My free online class on Coursera.org entitled Global Warming I: The Science and Modeling of Climate Change has already served 45,000 people (started, not finished) in the four times that it’s run. Now it’s set up in a new format, called “on demand mode”, which allows people to start, progress, and finish on their own calendars. This would be an advantage if a teacher wanted to use the material to supplement a class; a new cohort of learners is launched every month, so the next class start date is never more than a month away.

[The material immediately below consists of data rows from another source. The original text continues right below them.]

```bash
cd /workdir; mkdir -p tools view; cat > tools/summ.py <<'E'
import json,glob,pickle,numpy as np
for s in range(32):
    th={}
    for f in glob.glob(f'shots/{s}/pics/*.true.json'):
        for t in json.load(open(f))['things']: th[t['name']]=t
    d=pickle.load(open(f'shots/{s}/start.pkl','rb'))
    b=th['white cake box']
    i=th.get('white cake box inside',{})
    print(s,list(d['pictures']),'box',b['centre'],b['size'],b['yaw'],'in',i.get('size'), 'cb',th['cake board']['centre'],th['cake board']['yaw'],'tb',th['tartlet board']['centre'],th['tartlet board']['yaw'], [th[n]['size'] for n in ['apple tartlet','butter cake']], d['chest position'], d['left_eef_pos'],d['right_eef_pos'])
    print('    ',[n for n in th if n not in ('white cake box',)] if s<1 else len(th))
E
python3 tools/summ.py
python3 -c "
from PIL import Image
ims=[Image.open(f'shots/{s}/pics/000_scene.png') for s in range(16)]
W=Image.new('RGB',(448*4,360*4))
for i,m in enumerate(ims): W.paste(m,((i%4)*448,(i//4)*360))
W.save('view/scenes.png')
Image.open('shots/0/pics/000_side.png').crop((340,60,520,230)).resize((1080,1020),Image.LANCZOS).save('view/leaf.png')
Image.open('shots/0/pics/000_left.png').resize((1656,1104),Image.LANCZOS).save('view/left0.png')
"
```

A new, supplemental class to the first one has been added and will come online on Monday, called Global Warming II: Create Your Own Models in Python or Fortran. This takes advantage of new code-grading machinery at Coursera to automatically run your code through its paces. There is also a peer code-review step, where you will get feedback on your commenting and variable-naming skills, and provide feedback to others. The class gives detailed instructions to create simple models of: time evolution of global temperature, the ice albedo feedback drop into snowball Earth, an ice sheet, and a shallow-water circulation model. The class is intended for people who are new to programming, or new to Python, or wish to enhance their understanding and appreciation of some cool science of Earth’s climate system.
The classes are supported by the same interactive on-line interactive climate system models as before, at http://climatemodels.uchicago.edu/, with some new additions, both of which generate animations of their time-dependent solutions.
One is a Hurricane simulator using a model from Kerry Emanuel, which can demonstrate the sensitivity of ocean temperature, ocean mixing, and atmospheric structure on hurricane evolution.
The other, the Permafrost model, is a simulation of a soil or sediment column in which ice and methane hydrate can form. The model shows how the brine salinity thermodynamically excludes methane hydrate from forming until you get to the base of the permafrost zone, and also how long it takes to warm a soil column by warming the surface. This model shows why I do not believe in an imminent methane climate catastrophe from Arctic Ocean methane hydrates.